The demonstrations erupted in the West Bank town of Ramallah when a group of around 30 foreign peace activists were joined by hundreds of Palestinian residents in a march toward Arafat’s battered compound where the army is demanding the Palestinian leader hand over 20 wanted resistance fighters.

Two demonstrators, including a journalist, were killed during the overnight demonstrations in Ramallah, where more than 1,000 people rallied, while another was killed in the Balata refugee camp by Nablus, where at least 2,000 protested, and a fourth Palestinian was shot dead by Israeli fire in the West Bank town of Tulkarem, medical sources and witnesses said.

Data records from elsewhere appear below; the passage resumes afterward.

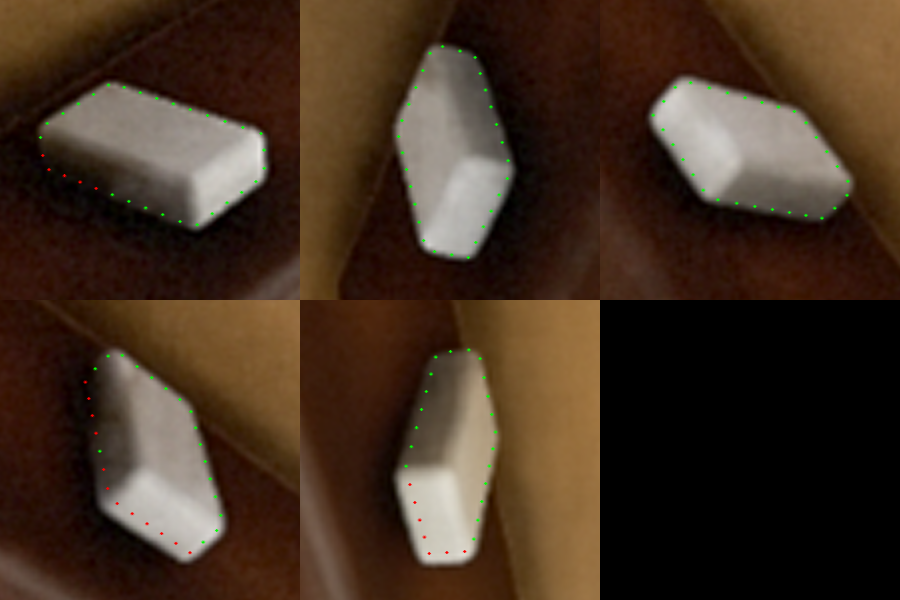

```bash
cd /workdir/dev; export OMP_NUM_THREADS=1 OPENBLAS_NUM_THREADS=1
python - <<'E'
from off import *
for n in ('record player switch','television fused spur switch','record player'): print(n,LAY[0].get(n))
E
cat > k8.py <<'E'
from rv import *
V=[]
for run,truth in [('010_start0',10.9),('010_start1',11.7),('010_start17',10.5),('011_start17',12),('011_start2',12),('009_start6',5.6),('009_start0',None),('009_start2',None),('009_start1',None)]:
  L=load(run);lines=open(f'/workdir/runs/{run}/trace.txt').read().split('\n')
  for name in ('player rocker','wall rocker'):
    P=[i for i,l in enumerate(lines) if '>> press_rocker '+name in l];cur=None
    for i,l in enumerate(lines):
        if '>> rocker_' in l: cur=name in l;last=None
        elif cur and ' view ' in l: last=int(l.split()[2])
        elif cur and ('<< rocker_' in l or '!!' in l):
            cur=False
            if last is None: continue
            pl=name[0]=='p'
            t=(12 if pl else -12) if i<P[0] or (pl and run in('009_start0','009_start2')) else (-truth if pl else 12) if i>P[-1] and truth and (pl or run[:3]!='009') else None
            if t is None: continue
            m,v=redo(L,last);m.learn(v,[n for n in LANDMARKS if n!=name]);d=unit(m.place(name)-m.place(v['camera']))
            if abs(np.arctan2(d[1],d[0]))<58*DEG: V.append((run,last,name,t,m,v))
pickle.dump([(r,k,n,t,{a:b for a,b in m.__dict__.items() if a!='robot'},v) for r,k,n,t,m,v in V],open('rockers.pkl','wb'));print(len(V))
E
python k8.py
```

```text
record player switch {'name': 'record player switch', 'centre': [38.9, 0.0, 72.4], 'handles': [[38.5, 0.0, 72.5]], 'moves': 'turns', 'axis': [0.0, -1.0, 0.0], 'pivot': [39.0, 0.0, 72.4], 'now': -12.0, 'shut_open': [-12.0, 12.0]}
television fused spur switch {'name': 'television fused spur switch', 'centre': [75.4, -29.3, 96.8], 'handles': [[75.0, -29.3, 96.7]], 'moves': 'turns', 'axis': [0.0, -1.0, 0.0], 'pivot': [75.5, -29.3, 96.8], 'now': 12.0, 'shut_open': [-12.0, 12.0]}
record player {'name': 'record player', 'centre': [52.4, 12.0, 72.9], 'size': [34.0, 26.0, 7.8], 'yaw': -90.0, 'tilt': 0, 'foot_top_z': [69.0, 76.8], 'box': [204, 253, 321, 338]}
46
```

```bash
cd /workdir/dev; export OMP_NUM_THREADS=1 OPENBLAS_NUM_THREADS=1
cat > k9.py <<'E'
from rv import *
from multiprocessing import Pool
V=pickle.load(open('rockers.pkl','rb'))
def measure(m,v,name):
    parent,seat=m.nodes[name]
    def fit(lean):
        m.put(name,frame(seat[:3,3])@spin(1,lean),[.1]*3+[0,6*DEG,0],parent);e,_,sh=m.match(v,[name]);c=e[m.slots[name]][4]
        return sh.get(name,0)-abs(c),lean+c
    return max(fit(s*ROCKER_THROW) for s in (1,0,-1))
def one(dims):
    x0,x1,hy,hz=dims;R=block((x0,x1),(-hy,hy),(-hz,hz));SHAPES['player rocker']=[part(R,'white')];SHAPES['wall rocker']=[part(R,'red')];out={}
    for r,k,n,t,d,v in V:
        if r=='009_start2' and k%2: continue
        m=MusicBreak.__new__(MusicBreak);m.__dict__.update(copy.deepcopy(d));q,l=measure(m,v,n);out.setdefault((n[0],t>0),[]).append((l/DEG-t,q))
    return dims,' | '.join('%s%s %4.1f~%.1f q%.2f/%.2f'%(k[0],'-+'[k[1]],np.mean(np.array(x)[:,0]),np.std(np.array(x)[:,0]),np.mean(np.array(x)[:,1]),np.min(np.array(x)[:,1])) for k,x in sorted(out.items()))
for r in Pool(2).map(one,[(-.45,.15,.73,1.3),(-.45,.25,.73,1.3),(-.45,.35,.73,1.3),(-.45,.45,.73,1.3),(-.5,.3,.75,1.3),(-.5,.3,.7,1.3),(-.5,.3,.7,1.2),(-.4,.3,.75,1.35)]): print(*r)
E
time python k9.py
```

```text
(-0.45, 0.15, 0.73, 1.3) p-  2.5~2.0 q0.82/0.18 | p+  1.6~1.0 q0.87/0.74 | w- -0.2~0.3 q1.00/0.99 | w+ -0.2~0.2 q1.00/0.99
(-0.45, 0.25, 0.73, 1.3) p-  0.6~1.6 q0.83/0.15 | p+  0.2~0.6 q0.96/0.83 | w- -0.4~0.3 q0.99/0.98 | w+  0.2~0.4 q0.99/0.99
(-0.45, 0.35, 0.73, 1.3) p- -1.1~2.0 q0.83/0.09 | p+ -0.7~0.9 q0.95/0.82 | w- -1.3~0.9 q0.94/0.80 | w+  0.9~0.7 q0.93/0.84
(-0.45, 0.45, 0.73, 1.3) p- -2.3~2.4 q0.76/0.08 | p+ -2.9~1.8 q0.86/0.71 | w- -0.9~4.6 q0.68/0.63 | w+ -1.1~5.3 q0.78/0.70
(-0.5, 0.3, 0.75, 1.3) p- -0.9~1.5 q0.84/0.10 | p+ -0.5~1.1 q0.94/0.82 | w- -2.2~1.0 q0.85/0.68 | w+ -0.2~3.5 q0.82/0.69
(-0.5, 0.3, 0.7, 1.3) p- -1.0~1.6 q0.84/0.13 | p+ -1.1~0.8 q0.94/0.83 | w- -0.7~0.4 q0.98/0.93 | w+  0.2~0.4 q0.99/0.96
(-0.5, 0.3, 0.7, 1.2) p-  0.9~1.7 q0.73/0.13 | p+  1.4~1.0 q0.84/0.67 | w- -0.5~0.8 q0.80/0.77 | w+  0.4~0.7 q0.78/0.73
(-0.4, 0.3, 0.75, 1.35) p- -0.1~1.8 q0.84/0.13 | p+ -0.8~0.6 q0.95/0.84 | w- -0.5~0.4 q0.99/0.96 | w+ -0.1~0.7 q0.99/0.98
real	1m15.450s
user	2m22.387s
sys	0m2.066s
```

“Abu Amar (Yasser Arafat), we will sacrifice our blood and soul for you,” chanted Arafat supporters massed at the Surda checkpoint, as military helicopters circled over the city and the Muqataa.

Demonstrations also flared in Bethlehem and Jenin, as well as in the Gaza Strip, with gun-toting protestors firing in the air in Gaza City and the southern towns of Rafah and Khan Yunis.

Occupation soldiers’ voices boomed in Arabic over loudspeakers, demanding everyone inside the building “come out immediately one by one with your hands up because a huge explosion is going to happen.”

“They have called on us to give up and surrender or they will blow up the offices on our heads,” a Palestinian security official inside Arafat’s offices told AFP.

At one point, Israel troops raised a flag on a nearby building in the compound. When told of the flag, Arafat got up to take a look from a window, said Hani al-Hassan, a senior PLO official trapped inside, CBS News reported.

As demonstrators also poured into the streets of the northern West Bank city of Nablus, Israeli occupation troops also opened fire, killing 19-year-old Ryad Hashash in the flashpoint refugee camp of Balata, medical sources said. Another Palestinian was seriously wounded in the same incident.

A young Palestinian who was critically injured in similar circumstances in Tulkarem, died of his wounds later on, medical sources said.

In another development all Palestinian hospitals and medical facilities were put on red alert for casualties.

“We have declared a state of emergency in all the hospitals in the West Bank because for all the people going out into the streets,” Munzar al-Sharif said.

“We expect that the situation will escalate more and more and that there will be many casualties,” he said.